In an article in the Raleigh News and Observer last week, it was announced that Blue Cross Blue Shield of North Carolina reported a profit for the first time on its ACA exchange plans. The profit was about $600 million, and that single year profit wiped out the three previous year’s losses in one fell swoop. Proponents of the ACA touted this news as proof that the ACA is working. Brendan Riley, health policy analyst at the N.C. Justice Center in Raleigh, was quoted as saying, “This is a clear sign that the ACA can and does work.” He went on to say, “Clearly things are stabilizing despite all the sabotage and politics in Washington.” If this wasn’t such an important issue, I might have fallen off my chair from how hard his statements made me laugh. Seriously? This is a sign of success? This would be like the captain of the Titanic saying, “Clearly this shows the capability of my ship to become a submarine. The Titanic now holds the record for the deepest dive, as she made it all the way to the ocean floor.”
Now let’s set aside political bias, and the fantasy land that it produces, and look at some cold, hard facts.
The only reason BCBS of NC was able to produce a profit and “stabilize” the local ACA market is because they were finally in a position that allowed them to increase rates as high as necessary to produce that profit. The consumers are insulated from these price increases because federal subsidies go up whenever premiums go up. Essentially, BCBS raises rates and the Federal government covers those increases so the people buying on the exchange don’t feel the impact. This is much different than what happens to employers and individuals who used to buy coverage prior to the exchange marketplaces.
Over the last four years the average premium for BCBS on the ACA exchanges has gone up by 79%. During that same period of time, the Consumer Price Index only went up by 5.8%. Put another way, if the price of gas went up by 79% we would be paying $5.37 per gallon, not the $2.57 we are actually paying now.
Later in the article, BCBS points out that the ACA exchange members continue to drive more cost than the non-exchange population. The average ACA member has medical expenses that are over 40% higher than the average non-ACA member. Even more concerning, the sickest 5% of the ACA population, 27,000 people, generated $267 million in revenue last year but cost $2.1 billion in medical claims. That’s right, 27,000 people, less than 1% of the 3.8 million people in North Carolina covered by BCBS, accounted for almost a third of all medical expenses.

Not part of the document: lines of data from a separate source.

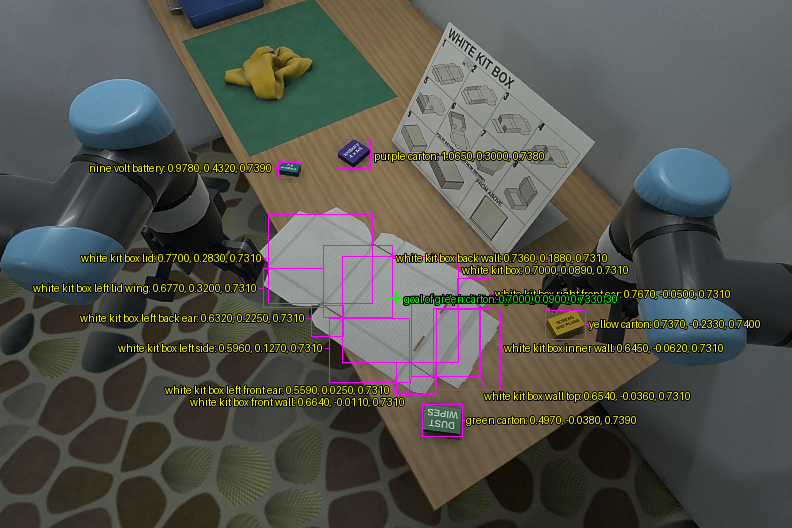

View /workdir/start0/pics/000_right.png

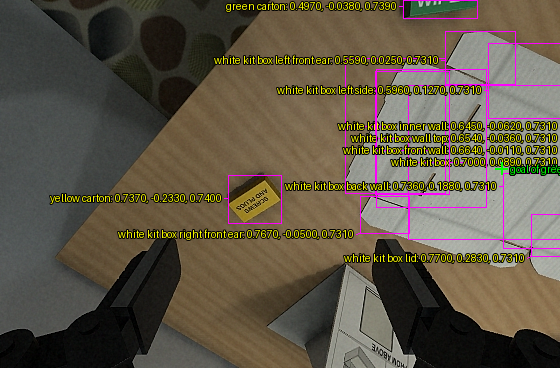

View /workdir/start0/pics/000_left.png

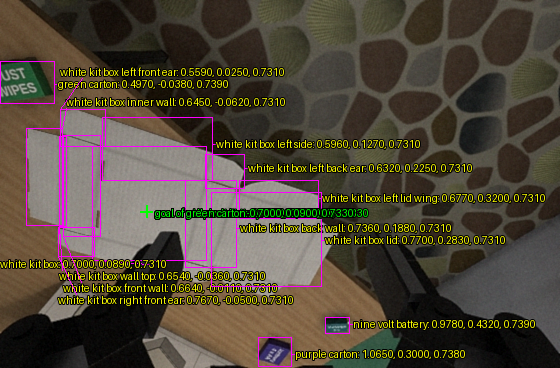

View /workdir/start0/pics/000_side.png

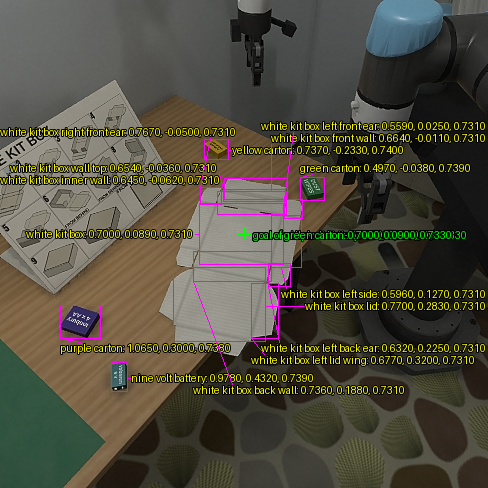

So, what does all of this mean? First, I must seriously disagree with Mr. Riley, who seems to believe that the news of the BCBS profits are an example of the success and viability of the ACA exchange market. To me, what this news shows is a very different picture. It’s difficult to imagine Blue Cross not finally showing a profit after four years of increasing their rates 20% every renewal. With rate hikes like that, you’re eventually going to get into the black. Beyond that, the article shows that the people getting their insurance through the exchange are, on average, very sick. For those people, the ACA is a very good thing. Many of them may not have any other way to get insurance. I don’t want to gloss over what a positive impact the ACA has had on their lives; however, we can’t be blind to the fact that the only way we have made this system work is to tap into the seemingly endless federal credit card. What the article also shows is that a small percentage of those members are extremely sick and are now consuming almost a third of all health care expenses. Spending $2.1 billion on 27,000 people is not sustainable. Premium increases of 20% per year are not sustainable. Paying for these increases with more and more federal debt is not sustainable. Consider this: prior to the Great Depression, the federal debt was about 10% of Gross Domestic Product. Right after World War II, when the government had to finance the war effort, our debt grew to about 120% of GDP. That ratio went down to about 30% by the end of the Carter administration. Since the Carter administration, our government has been on a spending spree like we’ve never experienced before. The last four decades have seen our debt to GDP ratio rise from 30% to over 100% and projections have it breaking the old record from WWII within the next five years.
So, before anyone declares victory for the ACA and its ability to control costs, we should look at all the facts. As John Quincy Adams said so well, “Facts are stubborn things; and whatever may be our wishes, our inclinations, or the dictates of our passions, they cannot alter the state of facts and evidence.”